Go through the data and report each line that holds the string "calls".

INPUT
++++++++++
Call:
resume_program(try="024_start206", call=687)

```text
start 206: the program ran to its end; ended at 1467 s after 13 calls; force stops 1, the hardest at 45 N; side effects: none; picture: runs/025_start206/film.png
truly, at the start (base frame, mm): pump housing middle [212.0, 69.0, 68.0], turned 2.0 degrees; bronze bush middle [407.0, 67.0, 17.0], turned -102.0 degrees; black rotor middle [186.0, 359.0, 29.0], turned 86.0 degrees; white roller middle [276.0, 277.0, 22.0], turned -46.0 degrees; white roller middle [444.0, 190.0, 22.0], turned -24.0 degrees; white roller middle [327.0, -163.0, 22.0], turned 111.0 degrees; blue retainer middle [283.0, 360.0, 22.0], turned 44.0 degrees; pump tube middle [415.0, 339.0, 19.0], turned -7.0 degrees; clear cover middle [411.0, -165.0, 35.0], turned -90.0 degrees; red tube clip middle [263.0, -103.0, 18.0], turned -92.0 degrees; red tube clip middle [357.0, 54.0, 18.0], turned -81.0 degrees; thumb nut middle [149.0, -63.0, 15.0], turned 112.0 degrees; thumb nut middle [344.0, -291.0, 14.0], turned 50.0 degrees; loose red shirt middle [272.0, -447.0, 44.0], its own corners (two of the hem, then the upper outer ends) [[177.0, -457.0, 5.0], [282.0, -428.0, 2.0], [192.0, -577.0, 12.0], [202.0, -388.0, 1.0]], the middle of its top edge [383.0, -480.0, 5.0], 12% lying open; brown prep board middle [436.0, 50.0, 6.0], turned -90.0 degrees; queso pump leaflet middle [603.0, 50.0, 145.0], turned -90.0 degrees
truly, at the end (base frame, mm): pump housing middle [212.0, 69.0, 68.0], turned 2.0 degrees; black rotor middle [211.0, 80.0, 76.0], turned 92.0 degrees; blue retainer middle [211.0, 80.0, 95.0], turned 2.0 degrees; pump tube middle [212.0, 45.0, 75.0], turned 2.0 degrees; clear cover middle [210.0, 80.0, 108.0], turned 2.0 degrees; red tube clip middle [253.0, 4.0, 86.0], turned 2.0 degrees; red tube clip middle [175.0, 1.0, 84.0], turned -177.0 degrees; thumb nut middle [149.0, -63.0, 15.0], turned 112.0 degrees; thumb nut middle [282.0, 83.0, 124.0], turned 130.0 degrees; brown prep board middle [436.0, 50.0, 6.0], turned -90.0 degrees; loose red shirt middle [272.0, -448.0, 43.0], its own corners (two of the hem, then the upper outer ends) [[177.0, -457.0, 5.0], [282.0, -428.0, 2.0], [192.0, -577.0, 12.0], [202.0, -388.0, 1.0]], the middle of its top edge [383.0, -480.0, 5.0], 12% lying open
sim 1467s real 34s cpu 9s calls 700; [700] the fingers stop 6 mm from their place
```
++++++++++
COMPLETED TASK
start 206: the program ran to its end; ended at 1467 s after 13 calls; force stops 1, the hardest at 45 N; side effects: none; picture: runs/025_start206/film.png
sim 1467s real 34s cpu 9s calls 700; [700] the fingers stop 6 mm from their place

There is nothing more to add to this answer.